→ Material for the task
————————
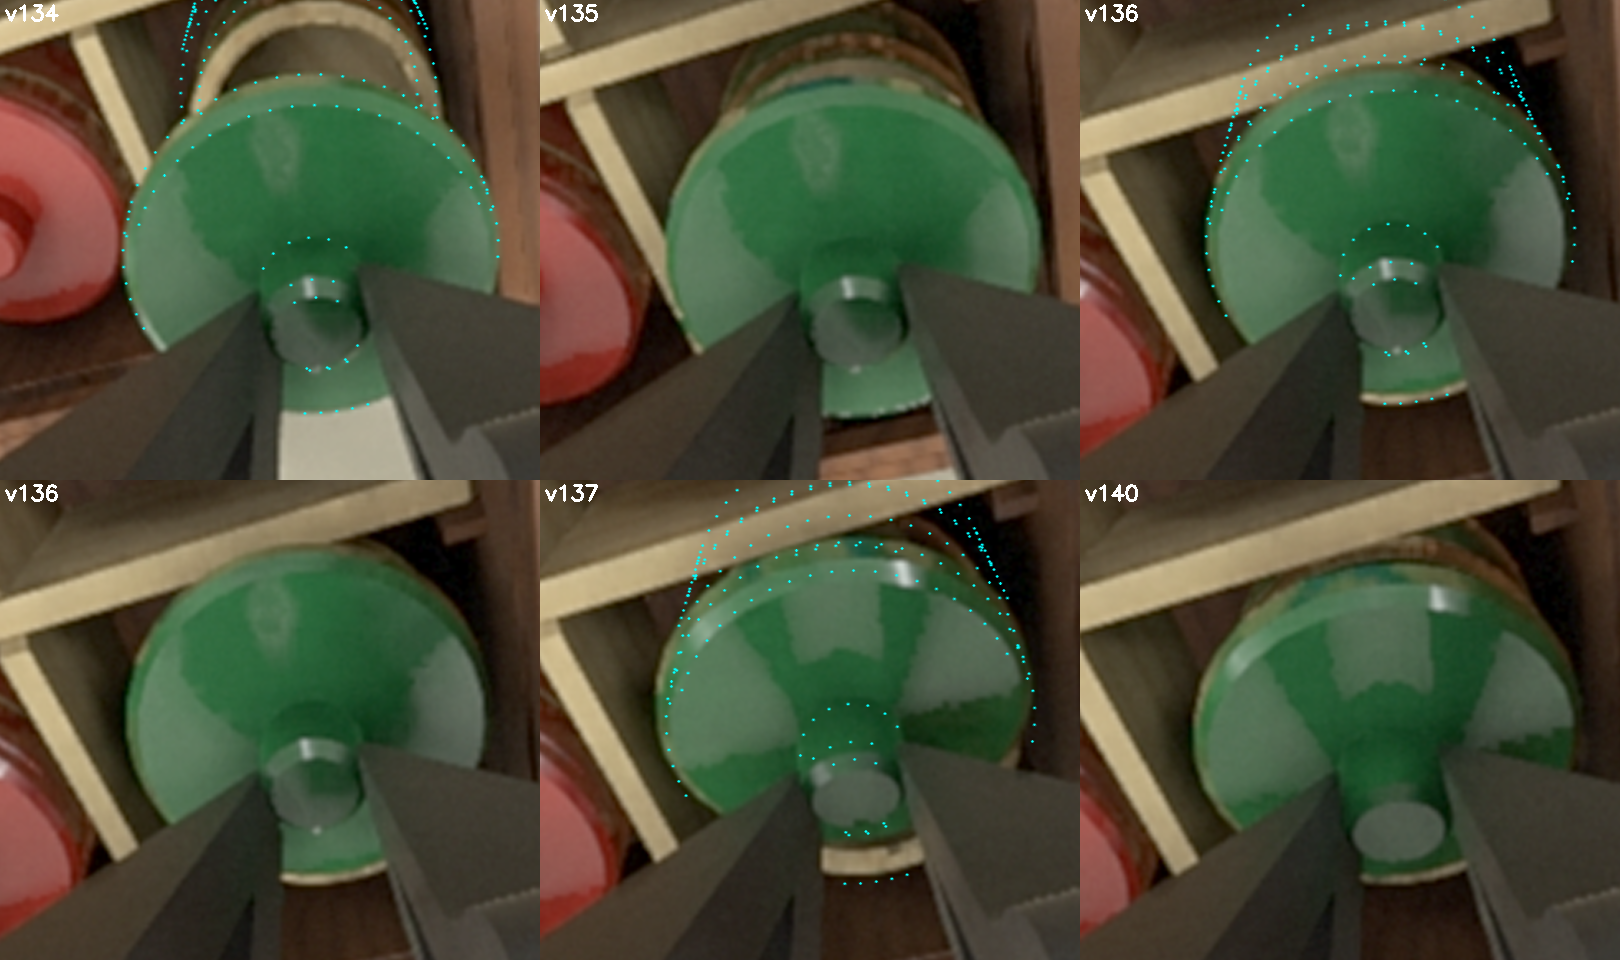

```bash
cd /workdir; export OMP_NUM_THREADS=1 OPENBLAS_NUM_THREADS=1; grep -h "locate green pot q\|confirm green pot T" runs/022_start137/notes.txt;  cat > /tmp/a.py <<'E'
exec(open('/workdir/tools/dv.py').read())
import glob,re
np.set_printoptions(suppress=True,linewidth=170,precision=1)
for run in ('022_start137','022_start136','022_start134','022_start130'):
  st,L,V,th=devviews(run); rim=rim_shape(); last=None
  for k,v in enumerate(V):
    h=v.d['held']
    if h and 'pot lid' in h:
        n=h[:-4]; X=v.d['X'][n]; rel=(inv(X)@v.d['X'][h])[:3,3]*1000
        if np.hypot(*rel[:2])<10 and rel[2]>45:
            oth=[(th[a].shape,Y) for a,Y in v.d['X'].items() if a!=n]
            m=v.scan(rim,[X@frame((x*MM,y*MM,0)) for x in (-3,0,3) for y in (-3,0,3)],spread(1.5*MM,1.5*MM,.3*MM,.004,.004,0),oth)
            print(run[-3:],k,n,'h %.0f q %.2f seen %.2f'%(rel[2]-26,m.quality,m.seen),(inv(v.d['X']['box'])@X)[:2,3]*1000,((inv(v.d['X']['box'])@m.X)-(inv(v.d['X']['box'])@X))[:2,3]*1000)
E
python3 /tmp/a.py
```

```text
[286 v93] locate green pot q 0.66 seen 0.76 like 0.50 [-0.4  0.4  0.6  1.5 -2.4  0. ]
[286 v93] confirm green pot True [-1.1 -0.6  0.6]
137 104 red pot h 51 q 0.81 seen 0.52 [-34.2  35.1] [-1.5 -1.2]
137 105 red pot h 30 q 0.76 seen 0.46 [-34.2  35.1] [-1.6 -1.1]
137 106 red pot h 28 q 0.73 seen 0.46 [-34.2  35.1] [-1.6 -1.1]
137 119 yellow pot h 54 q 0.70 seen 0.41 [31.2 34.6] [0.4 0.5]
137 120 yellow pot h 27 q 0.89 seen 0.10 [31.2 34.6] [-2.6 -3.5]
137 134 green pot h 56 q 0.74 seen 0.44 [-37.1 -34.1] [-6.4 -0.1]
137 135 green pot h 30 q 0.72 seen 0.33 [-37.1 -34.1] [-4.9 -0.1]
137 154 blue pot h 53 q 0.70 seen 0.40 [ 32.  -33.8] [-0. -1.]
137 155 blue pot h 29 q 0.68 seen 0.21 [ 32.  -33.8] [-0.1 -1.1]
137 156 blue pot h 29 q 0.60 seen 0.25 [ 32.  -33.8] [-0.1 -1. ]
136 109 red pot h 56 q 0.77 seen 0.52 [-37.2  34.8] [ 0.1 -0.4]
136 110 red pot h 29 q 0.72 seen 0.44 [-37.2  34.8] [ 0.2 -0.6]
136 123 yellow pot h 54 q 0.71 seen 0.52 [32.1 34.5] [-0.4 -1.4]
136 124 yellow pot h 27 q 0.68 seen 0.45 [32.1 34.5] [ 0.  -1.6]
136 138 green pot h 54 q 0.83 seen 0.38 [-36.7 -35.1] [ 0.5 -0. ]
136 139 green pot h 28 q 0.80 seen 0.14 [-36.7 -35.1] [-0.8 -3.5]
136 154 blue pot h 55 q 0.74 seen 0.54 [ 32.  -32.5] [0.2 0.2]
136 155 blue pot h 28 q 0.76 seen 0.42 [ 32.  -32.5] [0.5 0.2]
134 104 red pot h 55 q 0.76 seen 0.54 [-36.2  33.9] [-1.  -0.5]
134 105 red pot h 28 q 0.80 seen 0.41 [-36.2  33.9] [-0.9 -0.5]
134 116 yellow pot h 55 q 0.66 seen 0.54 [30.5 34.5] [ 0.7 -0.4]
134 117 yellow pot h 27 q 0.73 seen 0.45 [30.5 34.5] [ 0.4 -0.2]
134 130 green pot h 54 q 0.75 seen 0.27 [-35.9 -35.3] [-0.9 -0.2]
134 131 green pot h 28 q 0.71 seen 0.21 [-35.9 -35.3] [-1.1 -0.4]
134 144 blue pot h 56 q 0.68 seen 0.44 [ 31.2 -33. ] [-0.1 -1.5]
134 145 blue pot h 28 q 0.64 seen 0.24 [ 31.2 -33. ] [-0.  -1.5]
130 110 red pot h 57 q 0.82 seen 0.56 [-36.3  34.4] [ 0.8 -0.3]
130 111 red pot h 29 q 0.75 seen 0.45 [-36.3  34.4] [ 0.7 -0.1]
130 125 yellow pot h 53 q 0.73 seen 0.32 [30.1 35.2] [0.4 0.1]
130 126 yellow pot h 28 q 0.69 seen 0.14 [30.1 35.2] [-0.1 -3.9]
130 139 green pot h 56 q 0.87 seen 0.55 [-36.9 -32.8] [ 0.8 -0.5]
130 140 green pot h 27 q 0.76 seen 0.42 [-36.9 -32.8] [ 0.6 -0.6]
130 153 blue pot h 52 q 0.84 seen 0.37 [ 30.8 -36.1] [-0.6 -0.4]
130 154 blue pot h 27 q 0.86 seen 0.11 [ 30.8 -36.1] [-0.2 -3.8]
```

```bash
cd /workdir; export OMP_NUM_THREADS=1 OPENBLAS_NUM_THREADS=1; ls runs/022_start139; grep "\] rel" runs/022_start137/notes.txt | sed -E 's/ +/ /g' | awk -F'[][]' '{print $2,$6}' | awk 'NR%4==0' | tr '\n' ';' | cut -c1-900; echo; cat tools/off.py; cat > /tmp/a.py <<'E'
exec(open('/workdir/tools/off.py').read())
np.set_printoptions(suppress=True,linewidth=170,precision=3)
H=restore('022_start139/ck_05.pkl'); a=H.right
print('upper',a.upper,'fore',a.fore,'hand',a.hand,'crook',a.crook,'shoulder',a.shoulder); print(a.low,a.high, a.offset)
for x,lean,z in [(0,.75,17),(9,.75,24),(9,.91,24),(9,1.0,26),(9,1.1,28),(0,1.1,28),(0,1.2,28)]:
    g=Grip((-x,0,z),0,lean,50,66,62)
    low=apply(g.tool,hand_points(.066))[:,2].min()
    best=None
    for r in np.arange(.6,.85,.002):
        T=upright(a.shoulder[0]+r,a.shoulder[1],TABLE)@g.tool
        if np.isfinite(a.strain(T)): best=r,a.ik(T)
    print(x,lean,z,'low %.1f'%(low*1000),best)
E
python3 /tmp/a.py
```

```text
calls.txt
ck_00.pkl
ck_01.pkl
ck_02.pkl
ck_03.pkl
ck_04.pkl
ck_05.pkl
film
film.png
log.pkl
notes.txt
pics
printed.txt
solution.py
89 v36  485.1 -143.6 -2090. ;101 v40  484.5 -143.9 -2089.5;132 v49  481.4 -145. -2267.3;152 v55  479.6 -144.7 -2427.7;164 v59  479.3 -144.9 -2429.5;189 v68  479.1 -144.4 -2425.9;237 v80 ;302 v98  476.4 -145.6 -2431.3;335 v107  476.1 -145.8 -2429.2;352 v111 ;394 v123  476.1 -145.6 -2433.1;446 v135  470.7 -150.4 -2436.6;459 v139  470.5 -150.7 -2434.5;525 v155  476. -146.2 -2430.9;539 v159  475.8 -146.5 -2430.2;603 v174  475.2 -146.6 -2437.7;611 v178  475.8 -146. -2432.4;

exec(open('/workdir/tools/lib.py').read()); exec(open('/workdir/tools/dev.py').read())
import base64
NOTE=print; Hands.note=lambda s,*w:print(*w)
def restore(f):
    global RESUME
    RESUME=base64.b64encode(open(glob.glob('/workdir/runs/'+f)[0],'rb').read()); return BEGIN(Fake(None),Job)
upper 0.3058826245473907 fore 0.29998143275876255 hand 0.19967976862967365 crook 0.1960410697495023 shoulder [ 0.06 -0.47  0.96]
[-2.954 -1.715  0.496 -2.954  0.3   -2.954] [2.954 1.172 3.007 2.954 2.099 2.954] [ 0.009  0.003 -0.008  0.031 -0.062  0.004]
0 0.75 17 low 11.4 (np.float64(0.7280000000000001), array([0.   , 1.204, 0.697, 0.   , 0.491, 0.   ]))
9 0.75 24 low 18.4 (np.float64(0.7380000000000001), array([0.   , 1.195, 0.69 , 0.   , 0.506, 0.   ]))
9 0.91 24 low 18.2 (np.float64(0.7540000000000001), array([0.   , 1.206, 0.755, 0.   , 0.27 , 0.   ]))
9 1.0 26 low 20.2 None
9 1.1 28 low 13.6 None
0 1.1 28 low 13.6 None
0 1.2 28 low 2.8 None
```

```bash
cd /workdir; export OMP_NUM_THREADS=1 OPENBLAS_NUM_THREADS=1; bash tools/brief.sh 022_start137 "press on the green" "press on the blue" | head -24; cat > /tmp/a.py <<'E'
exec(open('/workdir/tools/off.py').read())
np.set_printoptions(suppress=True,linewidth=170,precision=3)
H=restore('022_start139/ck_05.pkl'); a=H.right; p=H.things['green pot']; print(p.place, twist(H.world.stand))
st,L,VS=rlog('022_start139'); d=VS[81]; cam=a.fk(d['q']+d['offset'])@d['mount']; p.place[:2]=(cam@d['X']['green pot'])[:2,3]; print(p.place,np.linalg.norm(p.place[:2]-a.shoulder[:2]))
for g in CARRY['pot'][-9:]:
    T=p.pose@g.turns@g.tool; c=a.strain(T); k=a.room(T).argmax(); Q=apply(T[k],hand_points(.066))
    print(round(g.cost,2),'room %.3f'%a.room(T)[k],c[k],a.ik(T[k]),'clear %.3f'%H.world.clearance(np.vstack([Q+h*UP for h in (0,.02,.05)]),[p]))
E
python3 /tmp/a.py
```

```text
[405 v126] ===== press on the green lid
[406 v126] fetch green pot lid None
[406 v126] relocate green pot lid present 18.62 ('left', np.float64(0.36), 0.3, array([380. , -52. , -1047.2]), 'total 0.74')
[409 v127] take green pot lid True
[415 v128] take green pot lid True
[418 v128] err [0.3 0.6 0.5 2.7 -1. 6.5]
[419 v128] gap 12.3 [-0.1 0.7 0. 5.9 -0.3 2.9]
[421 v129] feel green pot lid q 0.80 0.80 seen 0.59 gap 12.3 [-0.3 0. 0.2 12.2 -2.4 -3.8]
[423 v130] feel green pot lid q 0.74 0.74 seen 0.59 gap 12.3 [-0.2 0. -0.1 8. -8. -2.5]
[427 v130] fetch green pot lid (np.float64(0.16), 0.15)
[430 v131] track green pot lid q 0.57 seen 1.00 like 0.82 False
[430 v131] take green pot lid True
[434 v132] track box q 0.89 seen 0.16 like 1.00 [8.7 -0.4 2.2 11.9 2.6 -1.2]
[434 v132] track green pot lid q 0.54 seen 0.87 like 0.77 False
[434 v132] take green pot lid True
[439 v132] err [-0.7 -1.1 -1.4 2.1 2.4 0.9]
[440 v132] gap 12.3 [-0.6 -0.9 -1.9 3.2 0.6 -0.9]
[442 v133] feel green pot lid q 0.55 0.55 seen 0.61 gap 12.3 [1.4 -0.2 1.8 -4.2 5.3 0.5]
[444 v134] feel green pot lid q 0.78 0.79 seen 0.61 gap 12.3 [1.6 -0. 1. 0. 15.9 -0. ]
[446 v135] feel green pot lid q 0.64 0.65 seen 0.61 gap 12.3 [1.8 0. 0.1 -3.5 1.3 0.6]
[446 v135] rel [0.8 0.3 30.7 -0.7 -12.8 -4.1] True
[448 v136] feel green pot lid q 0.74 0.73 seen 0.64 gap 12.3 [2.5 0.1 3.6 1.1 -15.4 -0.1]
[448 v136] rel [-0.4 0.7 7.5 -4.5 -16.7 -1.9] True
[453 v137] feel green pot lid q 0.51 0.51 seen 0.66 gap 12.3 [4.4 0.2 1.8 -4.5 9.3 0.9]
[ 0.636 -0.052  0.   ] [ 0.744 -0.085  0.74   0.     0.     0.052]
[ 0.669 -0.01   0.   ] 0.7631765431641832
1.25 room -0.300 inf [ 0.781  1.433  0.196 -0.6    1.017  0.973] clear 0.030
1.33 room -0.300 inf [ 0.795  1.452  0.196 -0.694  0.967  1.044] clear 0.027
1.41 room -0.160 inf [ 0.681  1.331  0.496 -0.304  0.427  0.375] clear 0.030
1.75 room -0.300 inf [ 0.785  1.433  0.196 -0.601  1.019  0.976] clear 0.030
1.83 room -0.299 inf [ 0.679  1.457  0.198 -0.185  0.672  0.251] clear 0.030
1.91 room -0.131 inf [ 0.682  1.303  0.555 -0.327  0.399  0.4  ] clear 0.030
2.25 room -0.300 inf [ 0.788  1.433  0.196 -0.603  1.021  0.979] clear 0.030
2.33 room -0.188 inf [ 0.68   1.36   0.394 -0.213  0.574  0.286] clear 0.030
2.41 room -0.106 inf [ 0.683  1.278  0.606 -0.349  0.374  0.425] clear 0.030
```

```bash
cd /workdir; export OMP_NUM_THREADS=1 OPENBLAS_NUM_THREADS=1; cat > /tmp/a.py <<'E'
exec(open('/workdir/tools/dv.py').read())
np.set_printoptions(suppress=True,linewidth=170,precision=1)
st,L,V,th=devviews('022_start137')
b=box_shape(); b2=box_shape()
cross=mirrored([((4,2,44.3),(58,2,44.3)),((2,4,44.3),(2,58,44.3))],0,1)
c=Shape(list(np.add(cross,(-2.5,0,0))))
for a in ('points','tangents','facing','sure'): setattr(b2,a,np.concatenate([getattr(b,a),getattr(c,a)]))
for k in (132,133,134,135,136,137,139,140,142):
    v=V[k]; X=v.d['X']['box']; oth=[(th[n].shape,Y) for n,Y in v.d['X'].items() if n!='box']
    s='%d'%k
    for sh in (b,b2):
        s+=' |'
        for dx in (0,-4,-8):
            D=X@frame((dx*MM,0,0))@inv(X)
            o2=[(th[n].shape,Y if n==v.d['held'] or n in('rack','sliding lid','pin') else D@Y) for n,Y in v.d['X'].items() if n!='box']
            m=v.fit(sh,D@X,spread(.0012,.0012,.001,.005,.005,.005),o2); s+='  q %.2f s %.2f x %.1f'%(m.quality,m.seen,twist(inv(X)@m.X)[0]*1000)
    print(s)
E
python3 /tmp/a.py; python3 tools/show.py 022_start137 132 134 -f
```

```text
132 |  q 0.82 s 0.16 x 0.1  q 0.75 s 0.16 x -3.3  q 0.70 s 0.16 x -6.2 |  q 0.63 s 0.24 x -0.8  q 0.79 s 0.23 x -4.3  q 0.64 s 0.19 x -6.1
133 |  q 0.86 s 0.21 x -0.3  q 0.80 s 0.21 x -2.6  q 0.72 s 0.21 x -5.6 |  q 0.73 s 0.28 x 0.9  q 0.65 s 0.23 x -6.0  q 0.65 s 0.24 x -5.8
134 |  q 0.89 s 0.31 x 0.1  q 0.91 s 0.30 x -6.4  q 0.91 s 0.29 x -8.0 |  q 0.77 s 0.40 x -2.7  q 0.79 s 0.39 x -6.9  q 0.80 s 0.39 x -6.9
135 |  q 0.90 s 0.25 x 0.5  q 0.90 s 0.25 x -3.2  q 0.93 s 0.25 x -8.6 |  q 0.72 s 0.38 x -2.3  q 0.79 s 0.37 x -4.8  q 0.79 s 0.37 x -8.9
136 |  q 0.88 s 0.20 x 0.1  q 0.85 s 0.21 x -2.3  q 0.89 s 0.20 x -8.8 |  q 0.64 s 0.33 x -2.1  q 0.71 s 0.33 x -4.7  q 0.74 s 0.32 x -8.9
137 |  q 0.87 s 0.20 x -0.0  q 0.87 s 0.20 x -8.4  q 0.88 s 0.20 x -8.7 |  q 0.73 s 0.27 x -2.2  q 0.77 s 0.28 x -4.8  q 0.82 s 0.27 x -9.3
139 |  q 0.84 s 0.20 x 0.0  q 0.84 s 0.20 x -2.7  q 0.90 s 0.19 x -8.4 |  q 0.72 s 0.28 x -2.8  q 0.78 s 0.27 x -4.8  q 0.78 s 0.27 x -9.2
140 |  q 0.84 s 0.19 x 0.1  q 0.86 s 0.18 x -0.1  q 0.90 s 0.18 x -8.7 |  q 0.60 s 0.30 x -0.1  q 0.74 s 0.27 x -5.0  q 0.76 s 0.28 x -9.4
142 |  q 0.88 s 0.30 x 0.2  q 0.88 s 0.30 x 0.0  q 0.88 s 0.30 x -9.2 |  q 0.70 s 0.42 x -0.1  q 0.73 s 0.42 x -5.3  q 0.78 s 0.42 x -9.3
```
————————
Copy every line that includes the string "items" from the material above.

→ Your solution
            oth=[(th[a].shape,Y) for a,Y in v.d['X'].items() if a!=n]
    v=V[k]; X=v.d['X']['box']; oth=[(th[n].shape,Y) for n,Y in v.d['X'].items() if n!='box']
            o2=[(th[n].shape,Y if n==v.d['held'] or n in('rack','sliding lid','pin') else D@Y) for n,Y in v.d['X'].items() if n!='box']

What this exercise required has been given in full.